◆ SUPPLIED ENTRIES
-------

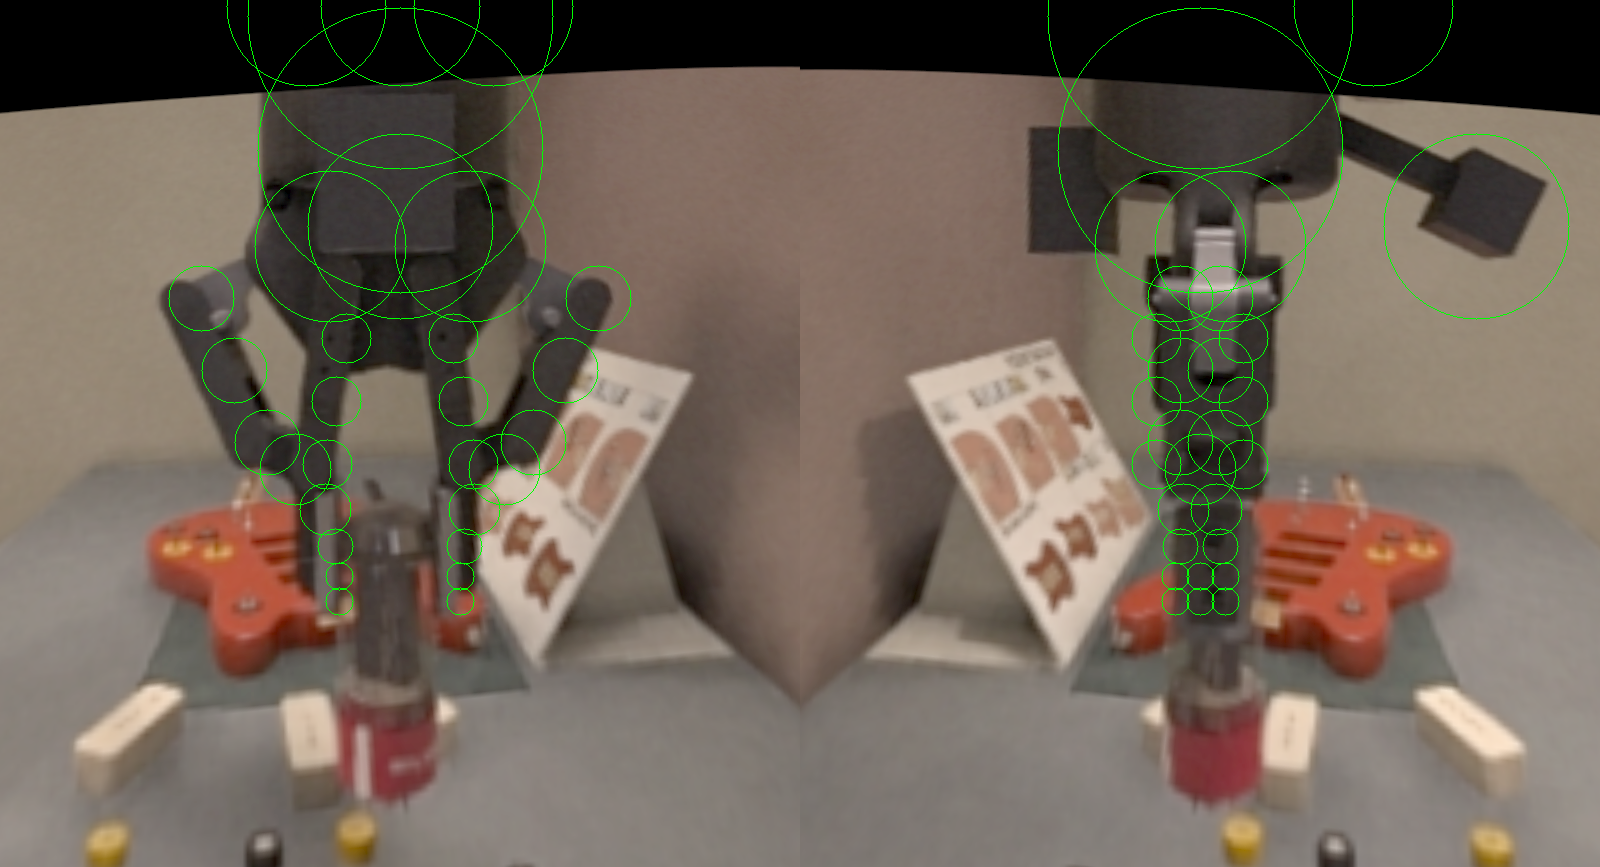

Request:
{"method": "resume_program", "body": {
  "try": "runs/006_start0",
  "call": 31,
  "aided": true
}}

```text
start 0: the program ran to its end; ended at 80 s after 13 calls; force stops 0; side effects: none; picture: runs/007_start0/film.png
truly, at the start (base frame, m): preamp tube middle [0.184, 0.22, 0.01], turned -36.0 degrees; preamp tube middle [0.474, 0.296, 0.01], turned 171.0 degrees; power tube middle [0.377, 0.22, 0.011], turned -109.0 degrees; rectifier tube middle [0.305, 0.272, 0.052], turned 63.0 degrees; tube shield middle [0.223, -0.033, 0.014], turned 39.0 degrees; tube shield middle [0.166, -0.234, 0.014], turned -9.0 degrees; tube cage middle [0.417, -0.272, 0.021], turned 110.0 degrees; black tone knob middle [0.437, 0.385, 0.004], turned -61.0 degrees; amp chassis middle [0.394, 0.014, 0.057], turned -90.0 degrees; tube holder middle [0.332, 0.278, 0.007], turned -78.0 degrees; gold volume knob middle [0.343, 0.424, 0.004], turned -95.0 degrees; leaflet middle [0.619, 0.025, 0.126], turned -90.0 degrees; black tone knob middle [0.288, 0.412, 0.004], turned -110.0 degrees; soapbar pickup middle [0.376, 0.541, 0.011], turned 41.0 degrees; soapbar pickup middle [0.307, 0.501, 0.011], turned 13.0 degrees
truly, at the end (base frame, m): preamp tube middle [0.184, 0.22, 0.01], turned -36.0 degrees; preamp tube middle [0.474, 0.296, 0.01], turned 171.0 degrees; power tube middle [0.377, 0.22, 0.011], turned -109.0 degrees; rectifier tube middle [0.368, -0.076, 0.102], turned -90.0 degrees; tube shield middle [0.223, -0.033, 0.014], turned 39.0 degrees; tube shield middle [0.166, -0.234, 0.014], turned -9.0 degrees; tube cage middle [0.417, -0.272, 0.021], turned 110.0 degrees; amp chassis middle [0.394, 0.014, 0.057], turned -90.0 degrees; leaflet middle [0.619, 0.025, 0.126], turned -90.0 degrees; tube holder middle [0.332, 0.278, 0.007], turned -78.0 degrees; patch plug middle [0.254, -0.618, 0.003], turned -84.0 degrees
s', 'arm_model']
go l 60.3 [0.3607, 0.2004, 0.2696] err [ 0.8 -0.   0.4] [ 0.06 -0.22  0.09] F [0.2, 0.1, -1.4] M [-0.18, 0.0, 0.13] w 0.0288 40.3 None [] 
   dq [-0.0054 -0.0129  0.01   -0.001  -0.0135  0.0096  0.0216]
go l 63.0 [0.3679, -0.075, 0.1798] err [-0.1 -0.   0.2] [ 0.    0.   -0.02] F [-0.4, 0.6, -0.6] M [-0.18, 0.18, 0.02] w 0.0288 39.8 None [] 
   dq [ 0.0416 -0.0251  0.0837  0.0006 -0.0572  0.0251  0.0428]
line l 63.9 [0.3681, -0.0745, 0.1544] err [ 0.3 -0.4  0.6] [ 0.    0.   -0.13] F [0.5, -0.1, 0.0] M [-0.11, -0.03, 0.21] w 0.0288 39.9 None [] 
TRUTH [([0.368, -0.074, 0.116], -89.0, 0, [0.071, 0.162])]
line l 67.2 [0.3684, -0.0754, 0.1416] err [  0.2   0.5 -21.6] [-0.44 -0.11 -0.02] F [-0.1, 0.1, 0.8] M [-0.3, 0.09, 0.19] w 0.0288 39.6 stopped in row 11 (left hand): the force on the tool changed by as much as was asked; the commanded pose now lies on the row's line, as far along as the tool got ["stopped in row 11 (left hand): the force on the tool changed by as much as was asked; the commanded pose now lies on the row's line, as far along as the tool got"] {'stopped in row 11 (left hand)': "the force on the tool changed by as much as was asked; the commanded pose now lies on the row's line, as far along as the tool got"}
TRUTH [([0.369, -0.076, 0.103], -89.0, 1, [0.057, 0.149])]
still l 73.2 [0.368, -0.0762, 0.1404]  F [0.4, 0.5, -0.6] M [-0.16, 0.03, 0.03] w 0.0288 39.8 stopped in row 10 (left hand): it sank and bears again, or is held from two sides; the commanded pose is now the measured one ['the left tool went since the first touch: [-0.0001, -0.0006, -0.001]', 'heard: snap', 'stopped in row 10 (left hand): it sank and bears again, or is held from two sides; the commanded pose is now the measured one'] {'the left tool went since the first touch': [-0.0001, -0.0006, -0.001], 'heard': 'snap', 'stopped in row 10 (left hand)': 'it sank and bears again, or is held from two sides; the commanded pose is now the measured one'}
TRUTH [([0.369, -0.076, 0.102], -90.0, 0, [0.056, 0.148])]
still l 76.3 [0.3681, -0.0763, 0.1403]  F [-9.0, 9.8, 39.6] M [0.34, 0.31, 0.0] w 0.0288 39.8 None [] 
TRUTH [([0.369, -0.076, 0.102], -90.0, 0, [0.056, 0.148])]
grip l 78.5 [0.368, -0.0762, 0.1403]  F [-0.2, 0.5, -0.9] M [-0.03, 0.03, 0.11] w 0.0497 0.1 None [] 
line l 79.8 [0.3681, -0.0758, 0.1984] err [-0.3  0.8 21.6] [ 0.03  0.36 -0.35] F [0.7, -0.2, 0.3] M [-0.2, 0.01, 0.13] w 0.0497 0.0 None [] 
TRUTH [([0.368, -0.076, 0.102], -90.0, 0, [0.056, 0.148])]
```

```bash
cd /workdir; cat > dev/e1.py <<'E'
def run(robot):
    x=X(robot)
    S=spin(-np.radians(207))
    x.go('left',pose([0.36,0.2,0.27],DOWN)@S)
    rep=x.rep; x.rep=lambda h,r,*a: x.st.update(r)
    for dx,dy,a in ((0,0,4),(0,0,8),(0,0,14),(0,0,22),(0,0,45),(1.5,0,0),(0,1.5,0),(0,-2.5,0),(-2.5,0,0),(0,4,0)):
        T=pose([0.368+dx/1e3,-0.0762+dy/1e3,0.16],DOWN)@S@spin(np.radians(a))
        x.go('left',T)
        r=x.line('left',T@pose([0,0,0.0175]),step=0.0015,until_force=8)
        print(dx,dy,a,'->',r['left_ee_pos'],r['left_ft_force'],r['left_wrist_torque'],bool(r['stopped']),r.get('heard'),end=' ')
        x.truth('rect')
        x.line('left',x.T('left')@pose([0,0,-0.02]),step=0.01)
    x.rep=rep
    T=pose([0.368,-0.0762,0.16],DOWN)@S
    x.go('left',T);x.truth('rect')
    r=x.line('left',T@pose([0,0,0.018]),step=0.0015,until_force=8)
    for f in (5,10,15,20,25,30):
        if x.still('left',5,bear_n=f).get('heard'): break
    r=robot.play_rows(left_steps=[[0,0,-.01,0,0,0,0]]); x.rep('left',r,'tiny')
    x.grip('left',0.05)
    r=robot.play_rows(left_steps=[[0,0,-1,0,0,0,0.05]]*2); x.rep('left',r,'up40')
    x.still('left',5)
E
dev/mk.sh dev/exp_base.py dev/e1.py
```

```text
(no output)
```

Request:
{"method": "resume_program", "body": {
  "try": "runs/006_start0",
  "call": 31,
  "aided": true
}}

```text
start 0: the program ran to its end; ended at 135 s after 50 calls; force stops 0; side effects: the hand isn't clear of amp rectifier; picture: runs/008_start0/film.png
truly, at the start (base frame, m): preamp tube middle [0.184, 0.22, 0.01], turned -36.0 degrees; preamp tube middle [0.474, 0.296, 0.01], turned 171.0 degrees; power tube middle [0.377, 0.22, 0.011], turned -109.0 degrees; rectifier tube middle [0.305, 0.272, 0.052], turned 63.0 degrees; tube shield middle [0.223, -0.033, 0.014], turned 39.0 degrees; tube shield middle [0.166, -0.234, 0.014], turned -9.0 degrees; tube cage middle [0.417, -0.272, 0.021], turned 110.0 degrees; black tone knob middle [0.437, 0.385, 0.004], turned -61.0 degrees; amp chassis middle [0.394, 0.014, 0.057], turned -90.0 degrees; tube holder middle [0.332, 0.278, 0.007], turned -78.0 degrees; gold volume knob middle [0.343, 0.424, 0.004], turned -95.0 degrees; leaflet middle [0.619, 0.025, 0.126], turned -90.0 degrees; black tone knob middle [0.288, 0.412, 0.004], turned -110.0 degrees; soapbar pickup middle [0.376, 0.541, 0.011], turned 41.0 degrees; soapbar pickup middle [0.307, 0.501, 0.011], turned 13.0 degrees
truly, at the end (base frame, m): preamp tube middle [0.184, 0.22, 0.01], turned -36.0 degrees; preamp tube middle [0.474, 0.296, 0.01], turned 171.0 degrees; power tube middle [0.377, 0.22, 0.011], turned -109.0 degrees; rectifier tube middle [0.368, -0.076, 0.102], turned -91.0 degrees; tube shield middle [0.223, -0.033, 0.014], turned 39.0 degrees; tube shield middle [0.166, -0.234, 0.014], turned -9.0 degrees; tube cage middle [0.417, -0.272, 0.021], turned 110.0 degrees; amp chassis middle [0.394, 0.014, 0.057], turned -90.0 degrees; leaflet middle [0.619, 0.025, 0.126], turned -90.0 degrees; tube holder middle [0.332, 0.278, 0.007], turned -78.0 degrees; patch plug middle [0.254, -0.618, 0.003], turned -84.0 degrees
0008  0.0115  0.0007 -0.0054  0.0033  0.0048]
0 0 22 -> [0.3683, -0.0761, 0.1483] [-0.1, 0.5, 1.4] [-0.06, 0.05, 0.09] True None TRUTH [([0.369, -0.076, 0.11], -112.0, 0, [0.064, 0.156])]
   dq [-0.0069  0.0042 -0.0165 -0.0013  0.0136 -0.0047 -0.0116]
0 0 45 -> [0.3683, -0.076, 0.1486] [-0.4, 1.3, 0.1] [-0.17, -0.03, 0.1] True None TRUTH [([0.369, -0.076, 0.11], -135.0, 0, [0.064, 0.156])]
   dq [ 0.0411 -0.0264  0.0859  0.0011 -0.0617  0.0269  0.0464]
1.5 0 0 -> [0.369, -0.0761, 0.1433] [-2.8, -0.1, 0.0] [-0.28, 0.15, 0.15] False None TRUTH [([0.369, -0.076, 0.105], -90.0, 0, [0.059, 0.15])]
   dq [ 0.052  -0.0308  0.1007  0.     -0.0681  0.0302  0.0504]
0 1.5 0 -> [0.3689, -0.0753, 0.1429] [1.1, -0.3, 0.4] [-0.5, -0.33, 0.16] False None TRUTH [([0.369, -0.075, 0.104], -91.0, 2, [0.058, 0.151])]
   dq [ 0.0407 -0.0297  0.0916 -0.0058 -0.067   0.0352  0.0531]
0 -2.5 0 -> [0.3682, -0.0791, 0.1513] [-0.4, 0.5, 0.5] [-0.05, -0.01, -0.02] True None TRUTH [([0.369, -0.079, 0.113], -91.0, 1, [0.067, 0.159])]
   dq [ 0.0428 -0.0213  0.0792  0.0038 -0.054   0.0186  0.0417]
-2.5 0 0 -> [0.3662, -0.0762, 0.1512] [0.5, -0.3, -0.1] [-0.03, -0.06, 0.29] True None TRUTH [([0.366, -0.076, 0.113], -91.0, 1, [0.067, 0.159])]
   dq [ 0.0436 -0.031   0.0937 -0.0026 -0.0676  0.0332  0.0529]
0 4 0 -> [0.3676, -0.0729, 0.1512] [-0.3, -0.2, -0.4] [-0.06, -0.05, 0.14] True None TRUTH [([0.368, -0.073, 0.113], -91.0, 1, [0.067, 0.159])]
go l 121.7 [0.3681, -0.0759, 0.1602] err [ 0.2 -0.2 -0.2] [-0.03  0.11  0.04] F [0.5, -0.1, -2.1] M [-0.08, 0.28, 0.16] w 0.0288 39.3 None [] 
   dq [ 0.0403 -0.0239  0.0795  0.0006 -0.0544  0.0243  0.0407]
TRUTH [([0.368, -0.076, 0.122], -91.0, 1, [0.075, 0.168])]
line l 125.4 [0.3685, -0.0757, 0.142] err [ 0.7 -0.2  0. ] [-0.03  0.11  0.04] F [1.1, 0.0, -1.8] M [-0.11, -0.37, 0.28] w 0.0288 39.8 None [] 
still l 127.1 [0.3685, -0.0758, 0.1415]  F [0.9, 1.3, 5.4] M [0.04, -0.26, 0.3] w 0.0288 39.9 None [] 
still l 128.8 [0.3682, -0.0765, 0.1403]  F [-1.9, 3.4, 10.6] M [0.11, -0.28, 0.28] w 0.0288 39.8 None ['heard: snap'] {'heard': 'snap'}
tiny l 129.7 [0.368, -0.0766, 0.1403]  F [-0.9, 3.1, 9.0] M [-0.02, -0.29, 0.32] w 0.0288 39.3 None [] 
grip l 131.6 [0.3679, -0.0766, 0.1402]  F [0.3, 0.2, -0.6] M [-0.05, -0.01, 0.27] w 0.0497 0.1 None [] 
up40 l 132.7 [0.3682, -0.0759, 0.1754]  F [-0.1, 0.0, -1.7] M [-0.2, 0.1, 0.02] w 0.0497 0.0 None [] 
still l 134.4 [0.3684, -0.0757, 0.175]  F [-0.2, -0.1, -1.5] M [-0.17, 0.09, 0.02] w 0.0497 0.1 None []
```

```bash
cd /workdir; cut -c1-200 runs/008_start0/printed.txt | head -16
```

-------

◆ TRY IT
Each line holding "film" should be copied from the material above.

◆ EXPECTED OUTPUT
start 0: the program ran to its end; ended at 80 s after 13 calls; force stops 0; side effects: none; picture: runs/007_start0/film.png
start 0: the program ran to its end; ended at 135 s after 50 calls; force stops 0; side effects: the hand isn't clear of amp rectifier; picture: runs/008_start0/film.png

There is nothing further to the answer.